Indeed, the remarkable thing about the late silent film was its ability to combine visual grandeur with emotional intimacy. This was true of Hollywood too, where some of the best masterpieces were directed by European émigrés. Murnau came from Germany to work for Fox, and in the romantic melodrama ‘Sunrise: A Song of Two Humans’ and ‘City Girl’ he combined stylistic beauty with delicate attention to human feelings. The Swede Victor Sjöström, known for his studies of Scandinavian rural life opted for a similarly remote setting in one of the last great US silents, ‘The Wind’ a powerful melodrama shot on location in the Mojave desert.

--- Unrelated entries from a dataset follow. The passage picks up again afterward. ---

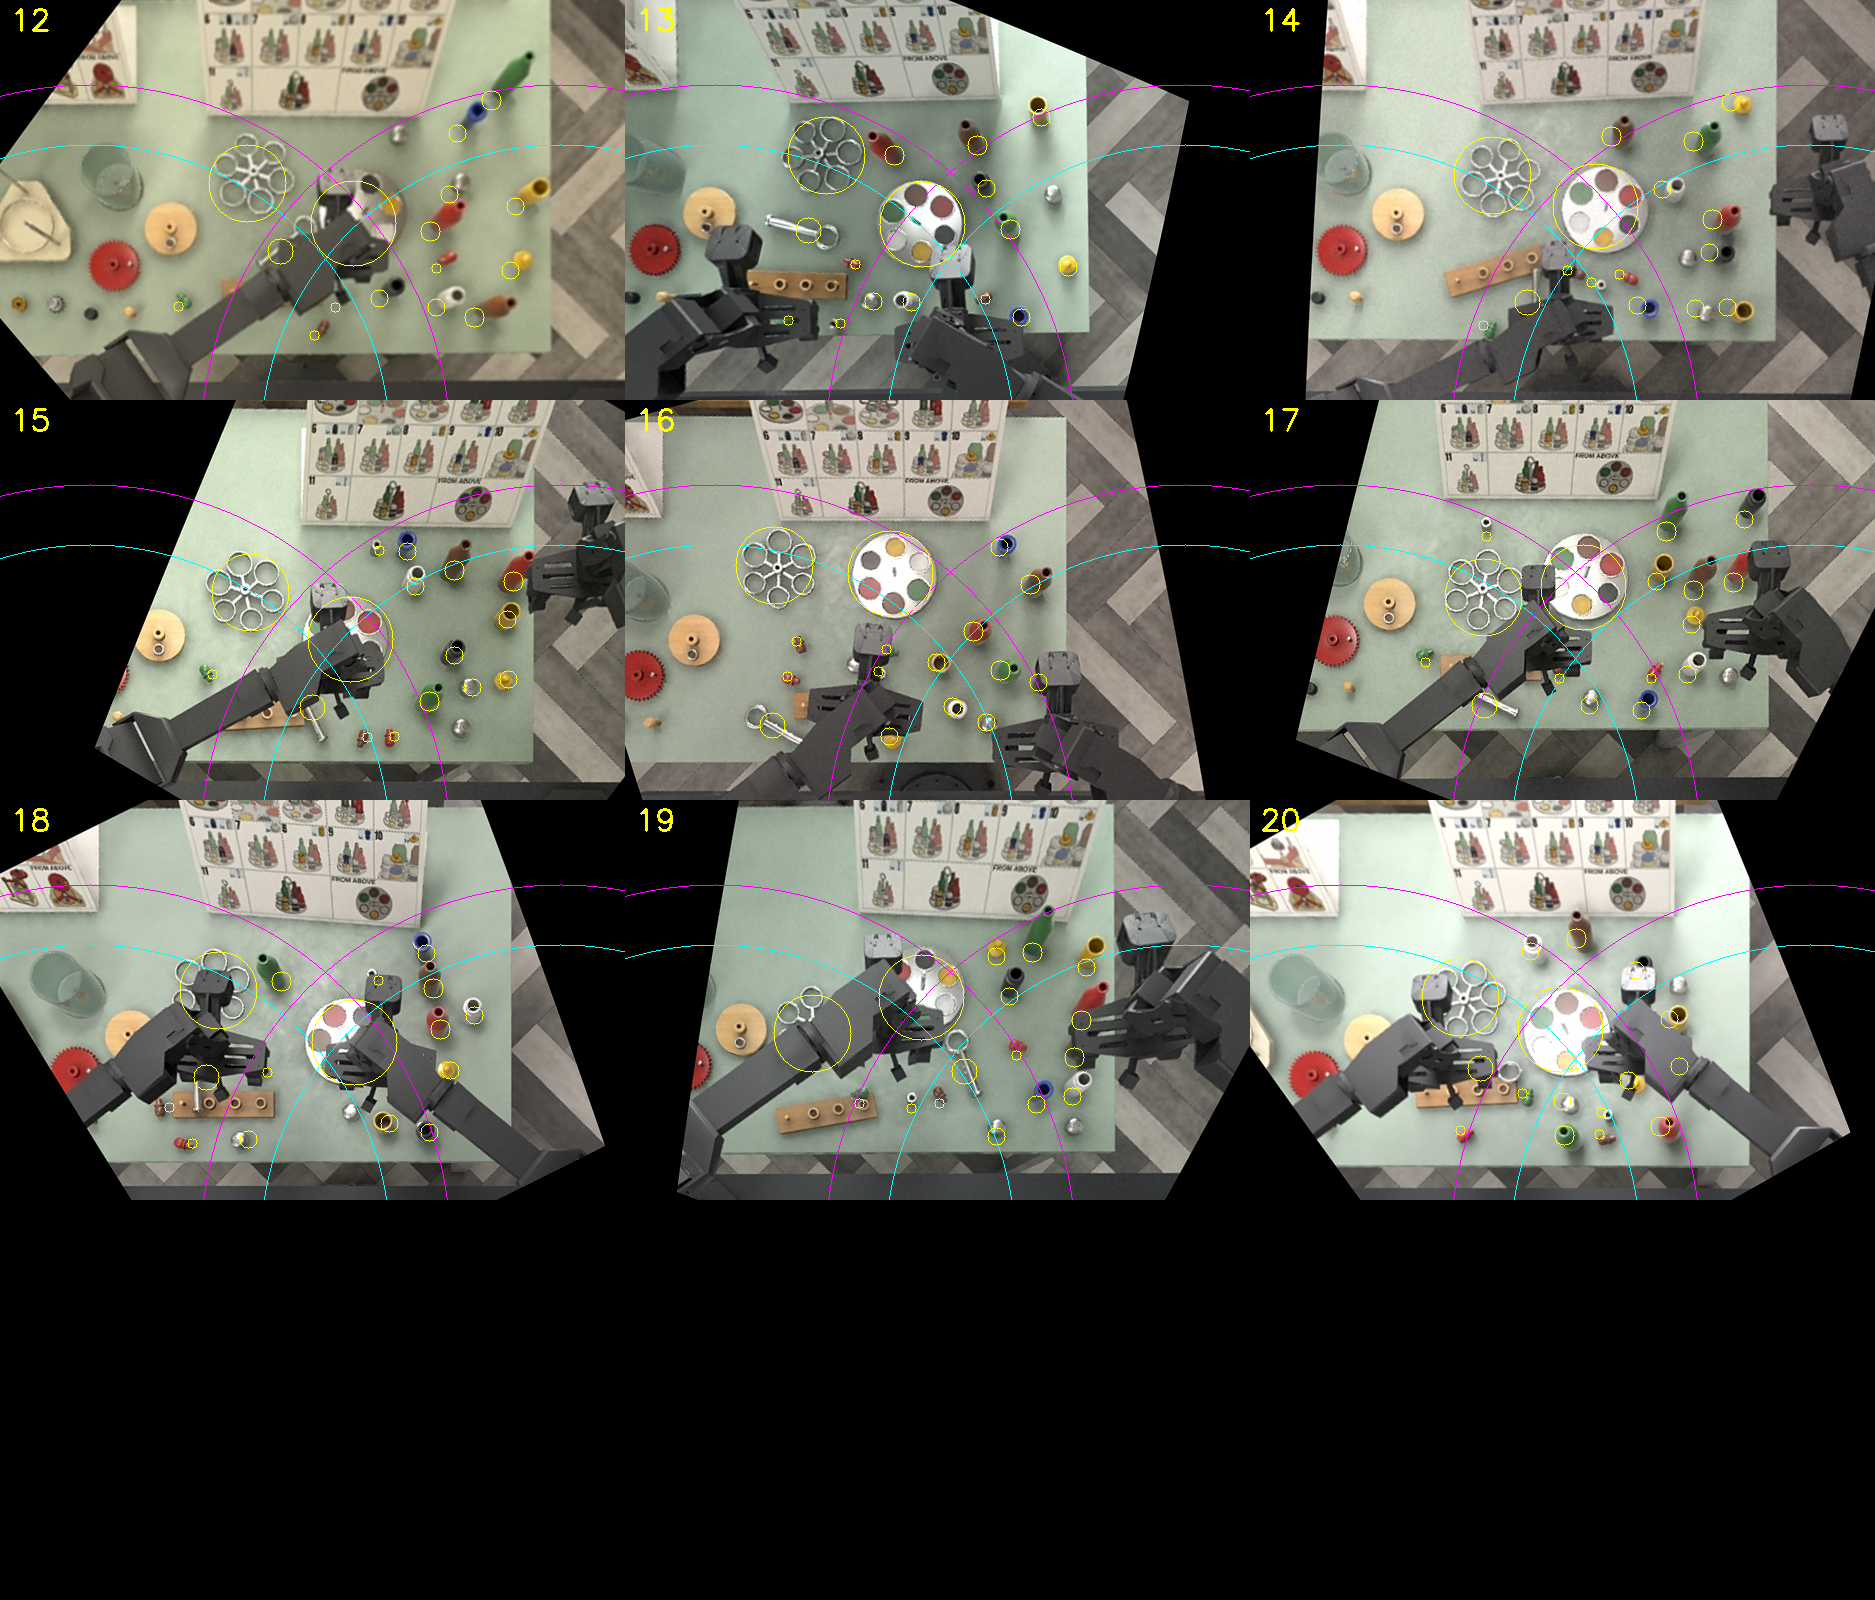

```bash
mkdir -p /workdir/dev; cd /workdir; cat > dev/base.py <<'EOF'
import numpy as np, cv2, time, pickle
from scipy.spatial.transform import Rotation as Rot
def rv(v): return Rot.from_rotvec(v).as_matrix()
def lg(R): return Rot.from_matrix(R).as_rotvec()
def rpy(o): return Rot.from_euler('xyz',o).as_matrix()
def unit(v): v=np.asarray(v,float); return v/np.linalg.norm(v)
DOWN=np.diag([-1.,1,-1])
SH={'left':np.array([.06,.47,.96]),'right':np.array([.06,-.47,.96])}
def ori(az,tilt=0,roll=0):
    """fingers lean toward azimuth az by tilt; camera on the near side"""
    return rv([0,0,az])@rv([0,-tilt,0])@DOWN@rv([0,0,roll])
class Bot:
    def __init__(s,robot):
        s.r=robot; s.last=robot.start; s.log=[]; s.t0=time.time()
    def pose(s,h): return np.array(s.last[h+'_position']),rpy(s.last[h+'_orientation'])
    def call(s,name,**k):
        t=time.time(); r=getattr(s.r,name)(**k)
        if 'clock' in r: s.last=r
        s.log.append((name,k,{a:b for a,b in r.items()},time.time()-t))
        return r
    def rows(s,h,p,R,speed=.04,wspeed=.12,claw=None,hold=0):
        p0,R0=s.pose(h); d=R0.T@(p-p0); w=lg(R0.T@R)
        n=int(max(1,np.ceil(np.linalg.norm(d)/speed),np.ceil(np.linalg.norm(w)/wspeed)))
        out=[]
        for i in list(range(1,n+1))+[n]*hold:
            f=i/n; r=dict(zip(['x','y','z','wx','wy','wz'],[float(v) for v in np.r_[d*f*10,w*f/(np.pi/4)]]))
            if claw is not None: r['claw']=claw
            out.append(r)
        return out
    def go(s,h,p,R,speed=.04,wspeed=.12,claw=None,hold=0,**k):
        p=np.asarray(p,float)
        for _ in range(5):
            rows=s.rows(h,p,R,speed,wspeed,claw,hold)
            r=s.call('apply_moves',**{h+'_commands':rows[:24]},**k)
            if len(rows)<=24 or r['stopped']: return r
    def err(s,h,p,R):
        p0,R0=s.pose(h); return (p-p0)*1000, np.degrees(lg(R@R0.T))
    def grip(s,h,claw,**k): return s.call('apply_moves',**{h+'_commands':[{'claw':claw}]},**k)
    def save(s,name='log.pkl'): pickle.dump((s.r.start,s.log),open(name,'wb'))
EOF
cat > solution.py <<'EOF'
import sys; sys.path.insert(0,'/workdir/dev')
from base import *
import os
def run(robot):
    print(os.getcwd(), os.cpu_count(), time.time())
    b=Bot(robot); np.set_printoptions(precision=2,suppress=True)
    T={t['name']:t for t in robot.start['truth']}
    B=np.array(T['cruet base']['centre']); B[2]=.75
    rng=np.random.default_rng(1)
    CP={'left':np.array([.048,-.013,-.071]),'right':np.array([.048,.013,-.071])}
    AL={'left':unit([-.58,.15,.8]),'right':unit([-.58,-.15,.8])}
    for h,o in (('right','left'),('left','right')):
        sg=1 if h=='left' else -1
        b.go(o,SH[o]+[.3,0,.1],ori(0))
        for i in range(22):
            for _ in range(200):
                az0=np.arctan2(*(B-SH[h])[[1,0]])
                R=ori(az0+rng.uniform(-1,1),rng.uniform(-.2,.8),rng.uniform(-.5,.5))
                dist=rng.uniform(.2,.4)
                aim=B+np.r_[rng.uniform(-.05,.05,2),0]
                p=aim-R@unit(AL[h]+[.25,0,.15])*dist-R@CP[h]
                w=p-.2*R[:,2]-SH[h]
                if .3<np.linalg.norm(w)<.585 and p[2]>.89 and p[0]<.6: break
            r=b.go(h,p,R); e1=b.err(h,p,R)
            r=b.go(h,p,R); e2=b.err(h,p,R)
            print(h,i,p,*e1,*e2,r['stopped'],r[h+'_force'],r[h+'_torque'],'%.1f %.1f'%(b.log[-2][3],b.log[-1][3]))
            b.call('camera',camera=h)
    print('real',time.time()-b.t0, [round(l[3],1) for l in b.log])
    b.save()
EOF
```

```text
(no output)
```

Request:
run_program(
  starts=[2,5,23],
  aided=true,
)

Promotional photos of Lillian Gish for ‘The Wind’.
DVD cover art for the ‘City Girl’.
Theatrical release poster for ‘Sunrise’.

The excellence of silent film during the late 1920s helps to explain why many saw the coming of sound as a backward step. Most of ‘Lonesome’, another tale of US urban life by a European émigre, showed the flair of late silent cinema, but the mood was shattered by some common dialogue sequences.

The sound opened up new possibilities for film and by 1930 the new medium had won out in the United States and Western Europe, but it was years before filmmakers had the technology to combine sound with the visual fluency of the late silents. The point is confirmed by the outstanding work of the few mature film industries that made silent films after 1930. Until the mid-1930s, Soviet cinema produced fine silents, such as ‘Schastye’, by Alexander Medvedkin, with its blend of slapstick, satire, and folklore In Japan, where sound films were rare until 1935, directors such as Mikio Naruse and Hiroshi Shimizu fused local traditions with the flamboyant camera style learned from Western masters of late silent film, In films such as ‘Otona no miru ehon-Umarete wa mita keredo’, Yasujiro Ozu showed that silent cinema was capable of realism as authentic as hat achieved with sound in the Neo-Realist films of post-war Italy.

Hideo Sugawara, Seiichi Kato, Tomio Aoki from the film ‘Otona no miru ehon-Umarete wa mita keredo’ directed by Yasujiro Ozu.
A screenshot from the film ‘Schastye’.